Disregard For Own Life
The award of a Victoria Cross was sometimes for exceptional bravery in the face of the enemy but for events that did not necessarily entail heroic charges or battles directly engaging the foe. The award to Private William Boynton Butler was a case in poin
William Boynton Butler was born in Armley, Leeds, Yorkshire, on 20 November 1894. He was the illegitimate son of William Boynton, a colliery worker, and his partner Caroline Butler, a wool weaver. In fact, his parents married shortly after his birth in December that year, by which point he had already been given his mother’s surname as his own surname and his father’s surname as his second Christian name. William Butler’s childhood was spent at his family’s modest home in Hunslet, Carr, Leeds, where he lived with his parents and his brother and three sisters. He was educated locally at St Oswald’s School in Hunslet, which he left around 1907. Butler, who was quiet and unassuming, spent some seven years working down the pit as a pony driver, in the same coal mine as his father, before enlisting.
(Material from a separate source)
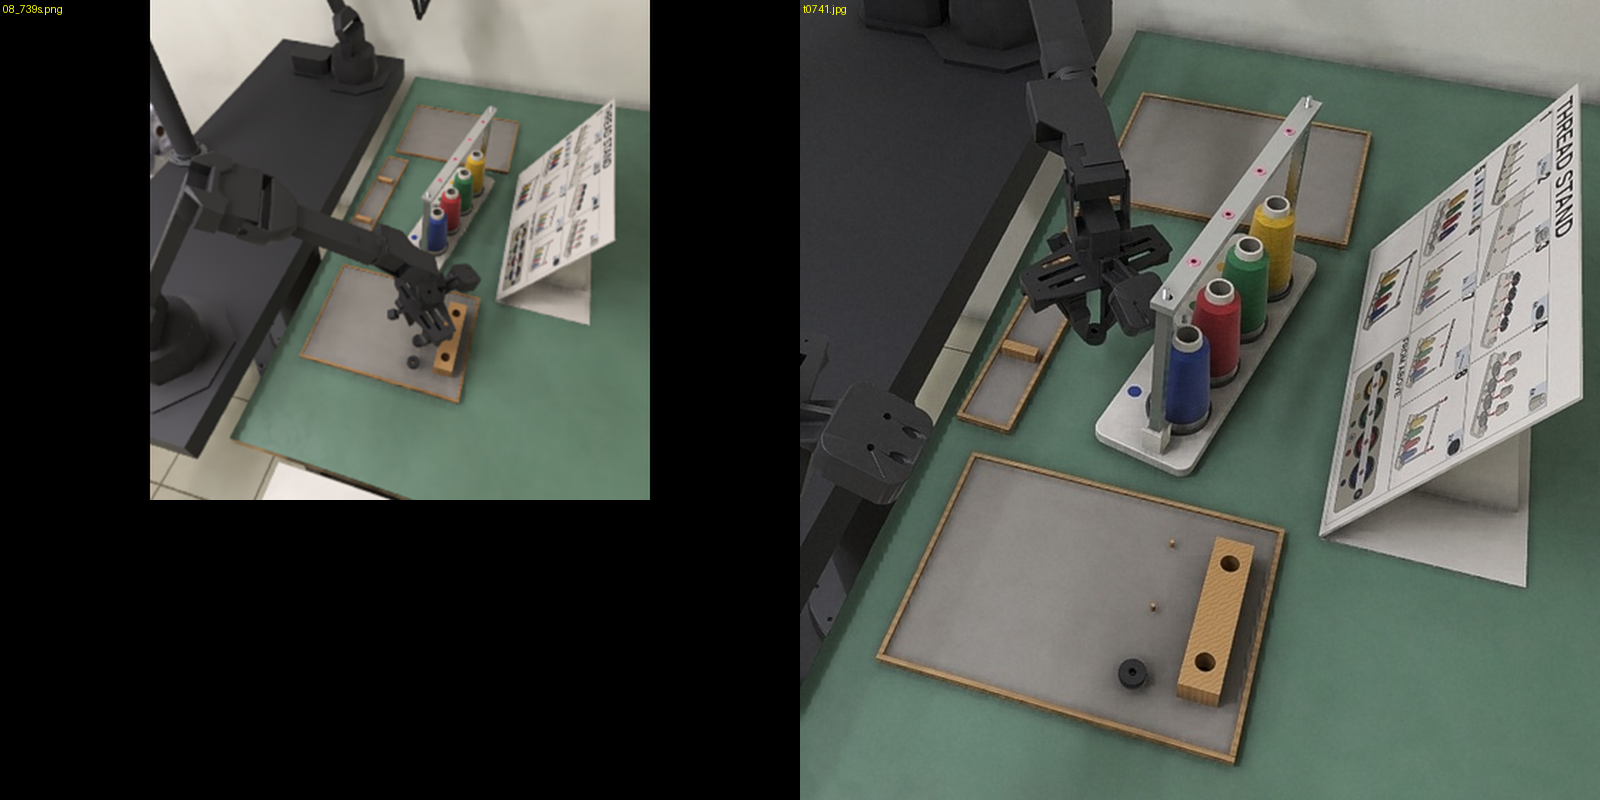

He eventually joined one of the newly created ‘Bantam Battalions’ (for men of less than 5 foot 3 inches in height), the 17th (2nd Leeds Pals), West Yorkshire Regiment, in Leeds on 9 January 1915. He had previously been turned down for the military on the grounds that he was too short at 5 feet 2½ inches tall. Once in the Army, Butler was attached to a Trench Mortar Battery and was trained at Ilkley, Yorkshire. By June 1916, he was serving on the Western Front attached to the 106th Trench Mortar Battery. This was also known as a Stokes Mortar battery after the name of the weapon’s inventor. On 6 August 1917, Butler was in charge of a mortar on the British line east of L’Empire, France. His precise position was between Cambrai and St Quentin, some 60 miles south of the Third Battle of Ypres, which commenced in Flanders on 31 July – exactly a week earlier. In fact, on 5 August, the 17th West Yorkshires had been relieved from their front-line position by the 19th Durham Light Infantry, returning to billets at L’Empire.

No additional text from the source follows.